Tests were performed both with and without a GCL placed between the geomembrane and the compacted clay liner at normal stresses ranging from 348 to 4,145 kPa (18m to 220m of ore) to evaluate the level of protection provided by the GCL. Results indicate that geomembranes are vulnerable to severe puncture damage due to shear displacements under high normal stress and that including a GCL between the geomembrane and the compacted clay liner can essentially eliminate such damage.

Chemical compatibility

GCLs are factory-manufactured liners containing sodium bentonite clay with a hydraulic conductivity of about 5 × 10-9 cm/sec with deionized water. The amount of bentonite swelling and, therefore, the GCL hydraulic conductivity, can be influenced by the presence of divalent cations (e.g., calcium and magnesium), high ionic strength, or extreme pH solutions. GCL chemical compatibility is therefore an important consideration in heap leach pad applications because high-pH cyanide solutions are used to leach gold and silver, and low-pH sulfuric acid solutions are generally used to leach copper, uranium, and nickel laterites.

Relative to high-pH dilute cyanide leaching solutions, CETCO (2000) presented hydraulic conductivity results showing that GCLs are compatible with gold PLS, with a long-term hydraulic conductivity on the order of 10-9 cm/sec.

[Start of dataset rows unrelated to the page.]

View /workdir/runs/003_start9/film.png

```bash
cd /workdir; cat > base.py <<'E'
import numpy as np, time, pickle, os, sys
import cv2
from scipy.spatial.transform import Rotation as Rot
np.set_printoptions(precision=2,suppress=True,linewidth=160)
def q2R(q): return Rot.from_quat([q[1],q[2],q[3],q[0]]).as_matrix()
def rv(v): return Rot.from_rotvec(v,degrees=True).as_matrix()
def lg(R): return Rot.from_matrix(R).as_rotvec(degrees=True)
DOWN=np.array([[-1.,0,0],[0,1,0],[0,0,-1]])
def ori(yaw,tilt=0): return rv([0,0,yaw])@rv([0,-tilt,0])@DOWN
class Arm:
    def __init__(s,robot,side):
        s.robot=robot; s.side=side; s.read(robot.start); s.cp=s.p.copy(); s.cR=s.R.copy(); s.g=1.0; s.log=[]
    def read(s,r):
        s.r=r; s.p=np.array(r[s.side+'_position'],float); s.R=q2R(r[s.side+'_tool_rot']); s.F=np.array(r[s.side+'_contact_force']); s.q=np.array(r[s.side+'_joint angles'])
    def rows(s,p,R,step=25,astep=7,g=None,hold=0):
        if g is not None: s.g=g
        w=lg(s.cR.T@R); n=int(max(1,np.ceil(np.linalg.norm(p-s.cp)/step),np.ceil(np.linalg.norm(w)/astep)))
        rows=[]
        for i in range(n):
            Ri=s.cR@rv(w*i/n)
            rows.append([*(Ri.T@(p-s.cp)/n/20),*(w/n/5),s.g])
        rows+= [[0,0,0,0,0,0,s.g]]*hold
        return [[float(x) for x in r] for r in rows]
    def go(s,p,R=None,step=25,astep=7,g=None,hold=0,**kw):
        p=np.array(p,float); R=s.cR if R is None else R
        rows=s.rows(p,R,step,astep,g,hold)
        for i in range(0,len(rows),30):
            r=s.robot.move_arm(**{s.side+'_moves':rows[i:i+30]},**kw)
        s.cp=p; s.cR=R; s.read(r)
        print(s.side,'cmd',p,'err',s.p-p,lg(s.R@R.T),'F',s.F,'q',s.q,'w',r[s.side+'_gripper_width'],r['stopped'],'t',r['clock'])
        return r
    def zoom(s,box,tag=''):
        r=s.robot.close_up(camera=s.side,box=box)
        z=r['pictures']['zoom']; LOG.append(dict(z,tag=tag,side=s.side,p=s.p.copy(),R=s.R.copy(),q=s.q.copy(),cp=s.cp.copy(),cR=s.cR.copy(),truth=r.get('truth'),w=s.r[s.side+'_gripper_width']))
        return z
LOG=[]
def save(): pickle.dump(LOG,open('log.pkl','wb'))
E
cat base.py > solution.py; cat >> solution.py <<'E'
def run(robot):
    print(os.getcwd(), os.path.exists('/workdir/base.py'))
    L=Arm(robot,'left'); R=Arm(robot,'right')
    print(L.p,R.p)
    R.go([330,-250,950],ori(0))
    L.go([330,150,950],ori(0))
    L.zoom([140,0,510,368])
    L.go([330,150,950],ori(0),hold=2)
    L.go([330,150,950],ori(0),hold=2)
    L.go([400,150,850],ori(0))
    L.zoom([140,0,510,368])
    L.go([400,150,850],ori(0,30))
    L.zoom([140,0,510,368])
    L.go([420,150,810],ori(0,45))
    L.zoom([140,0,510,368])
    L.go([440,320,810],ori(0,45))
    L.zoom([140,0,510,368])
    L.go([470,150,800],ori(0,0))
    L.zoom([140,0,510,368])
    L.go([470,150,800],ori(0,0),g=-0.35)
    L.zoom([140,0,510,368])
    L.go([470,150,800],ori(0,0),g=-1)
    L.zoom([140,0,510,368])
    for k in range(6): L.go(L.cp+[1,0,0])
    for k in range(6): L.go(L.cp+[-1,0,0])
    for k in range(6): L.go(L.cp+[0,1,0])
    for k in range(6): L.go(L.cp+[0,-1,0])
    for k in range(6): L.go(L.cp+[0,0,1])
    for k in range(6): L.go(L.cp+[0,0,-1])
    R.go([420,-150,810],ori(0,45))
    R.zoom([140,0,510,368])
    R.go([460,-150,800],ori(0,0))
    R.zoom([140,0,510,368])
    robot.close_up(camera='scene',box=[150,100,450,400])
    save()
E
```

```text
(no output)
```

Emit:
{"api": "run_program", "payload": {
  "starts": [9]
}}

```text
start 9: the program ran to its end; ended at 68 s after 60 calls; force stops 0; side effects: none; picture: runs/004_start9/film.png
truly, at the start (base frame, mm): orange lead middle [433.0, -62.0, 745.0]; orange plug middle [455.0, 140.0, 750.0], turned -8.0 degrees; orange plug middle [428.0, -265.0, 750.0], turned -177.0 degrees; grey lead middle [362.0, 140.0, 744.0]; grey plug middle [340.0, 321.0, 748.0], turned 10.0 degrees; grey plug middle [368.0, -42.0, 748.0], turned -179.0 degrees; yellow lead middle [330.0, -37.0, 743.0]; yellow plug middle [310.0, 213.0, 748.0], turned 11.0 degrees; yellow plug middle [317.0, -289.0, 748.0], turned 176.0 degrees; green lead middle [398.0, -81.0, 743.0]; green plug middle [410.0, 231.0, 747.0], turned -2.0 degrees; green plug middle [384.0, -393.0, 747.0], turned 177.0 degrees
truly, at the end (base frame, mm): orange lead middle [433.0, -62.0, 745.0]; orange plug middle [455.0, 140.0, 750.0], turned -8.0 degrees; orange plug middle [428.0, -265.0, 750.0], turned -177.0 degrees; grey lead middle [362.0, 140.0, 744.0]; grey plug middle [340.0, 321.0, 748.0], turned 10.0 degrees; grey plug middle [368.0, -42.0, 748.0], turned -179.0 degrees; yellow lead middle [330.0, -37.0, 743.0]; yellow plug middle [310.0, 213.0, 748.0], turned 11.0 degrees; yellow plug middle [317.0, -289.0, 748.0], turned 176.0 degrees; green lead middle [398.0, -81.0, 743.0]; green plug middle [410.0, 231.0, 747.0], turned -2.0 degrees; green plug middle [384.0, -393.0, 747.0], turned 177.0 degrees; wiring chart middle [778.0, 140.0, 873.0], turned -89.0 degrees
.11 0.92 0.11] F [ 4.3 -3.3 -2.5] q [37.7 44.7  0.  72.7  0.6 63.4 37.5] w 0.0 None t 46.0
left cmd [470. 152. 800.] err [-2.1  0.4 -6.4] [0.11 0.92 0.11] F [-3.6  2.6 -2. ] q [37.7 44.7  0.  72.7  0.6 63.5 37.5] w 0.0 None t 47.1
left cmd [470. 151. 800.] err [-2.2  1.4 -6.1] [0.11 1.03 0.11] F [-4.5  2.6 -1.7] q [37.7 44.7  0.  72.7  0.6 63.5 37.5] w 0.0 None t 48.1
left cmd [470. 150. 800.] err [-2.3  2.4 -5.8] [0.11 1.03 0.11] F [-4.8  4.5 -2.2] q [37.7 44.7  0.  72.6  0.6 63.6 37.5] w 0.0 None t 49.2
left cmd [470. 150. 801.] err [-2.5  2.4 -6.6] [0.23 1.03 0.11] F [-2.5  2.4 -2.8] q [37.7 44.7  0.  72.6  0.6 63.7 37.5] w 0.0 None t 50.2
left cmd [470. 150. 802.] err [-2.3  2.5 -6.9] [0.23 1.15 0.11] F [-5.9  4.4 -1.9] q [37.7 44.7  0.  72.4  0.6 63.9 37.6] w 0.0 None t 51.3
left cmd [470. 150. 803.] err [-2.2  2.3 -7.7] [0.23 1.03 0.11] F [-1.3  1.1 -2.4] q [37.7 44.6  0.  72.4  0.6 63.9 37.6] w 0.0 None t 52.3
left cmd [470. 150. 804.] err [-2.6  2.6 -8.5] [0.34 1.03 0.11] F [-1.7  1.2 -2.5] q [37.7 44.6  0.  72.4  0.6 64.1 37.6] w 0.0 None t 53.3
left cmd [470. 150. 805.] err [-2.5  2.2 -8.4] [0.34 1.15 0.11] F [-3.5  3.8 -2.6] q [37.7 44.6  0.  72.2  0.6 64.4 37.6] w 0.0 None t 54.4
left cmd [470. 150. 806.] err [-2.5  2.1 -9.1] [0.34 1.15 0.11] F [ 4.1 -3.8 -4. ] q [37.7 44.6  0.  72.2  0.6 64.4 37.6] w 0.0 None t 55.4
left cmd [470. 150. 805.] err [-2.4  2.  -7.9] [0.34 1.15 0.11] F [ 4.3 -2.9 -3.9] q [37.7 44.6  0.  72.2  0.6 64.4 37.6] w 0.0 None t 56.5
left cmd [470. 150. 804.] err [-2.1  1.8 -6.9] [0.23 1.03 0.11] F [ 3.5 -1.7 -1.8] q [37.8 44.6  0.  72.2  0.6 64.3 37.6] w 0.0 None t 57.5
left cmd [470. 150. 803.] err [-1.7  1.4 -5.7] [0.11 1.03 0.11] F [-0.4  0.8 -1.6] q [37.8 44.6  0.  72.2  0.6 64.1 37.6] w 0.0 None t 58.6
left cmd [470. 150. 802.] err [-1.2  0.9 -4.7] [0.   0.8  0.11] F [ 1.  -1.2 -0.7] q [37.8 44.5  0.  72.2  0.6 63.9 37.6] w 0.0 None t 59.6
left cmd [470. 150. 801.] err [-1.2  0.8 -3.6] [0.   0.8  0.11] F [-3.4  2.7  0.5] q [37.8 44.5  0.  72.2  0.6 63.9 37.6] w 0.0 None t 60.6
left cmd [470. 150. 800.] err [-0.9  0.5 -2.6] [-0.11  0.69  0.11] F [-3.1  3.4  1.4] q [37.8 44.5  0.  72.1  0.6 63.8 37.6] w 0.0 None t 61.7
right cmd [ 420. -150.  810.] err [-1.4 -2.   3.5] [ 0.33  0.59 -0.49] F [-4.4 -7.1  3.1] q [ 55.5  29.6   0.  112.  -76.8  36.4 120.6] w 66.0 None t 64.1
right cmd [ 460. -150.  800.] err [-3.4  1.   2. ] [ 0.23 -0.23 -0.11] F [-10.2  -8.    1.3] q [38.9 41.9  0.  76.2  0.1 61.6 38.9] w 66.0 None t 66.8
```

Relative to sulfuric acid leaching solutions, Jo et al. (2001) found that sodium bentonite exhibited approximately a 50% decrease in swell at pH values less than 3. As part of the same study, GCL permeability values on the order of 10-6 to 10-5 cm/sec were measured at pH values less than 2.

Ruhl and Daniel (1997) found that when exposed to strong acid, a GCL’s buffering capacity was not exhausted until after 15 pore volumes of flow. At the low water flow rates expected in a liner, it may take years for the first 15 pore volumes to flow through the liner. By this time, the liner will likely be covered and compressed by several hundred feet of ore so the GCL’s permeability will be greatly reduced.

Athanassopoulos et al. (2009) performed permeability tests on both an intact GCL sample and a GCL sample that had been pierced by a large stone during an earlier high-stress puncture test. The permeant solution for these tests was a copper PLS (pH = 2; EC =37 mS/cm) collected from an active copper leach heap in the southwestern U.S.

Permeability testing was performed at effective stresses ranging from 34.5 to 3,166 kPa (2 to 170 m of ore), to span the range of operational stages of a typical copper heap leach facility. The results of these permeability tests showed that at low effective stress, the GCL permeability was greater than 10-6 cm/sec.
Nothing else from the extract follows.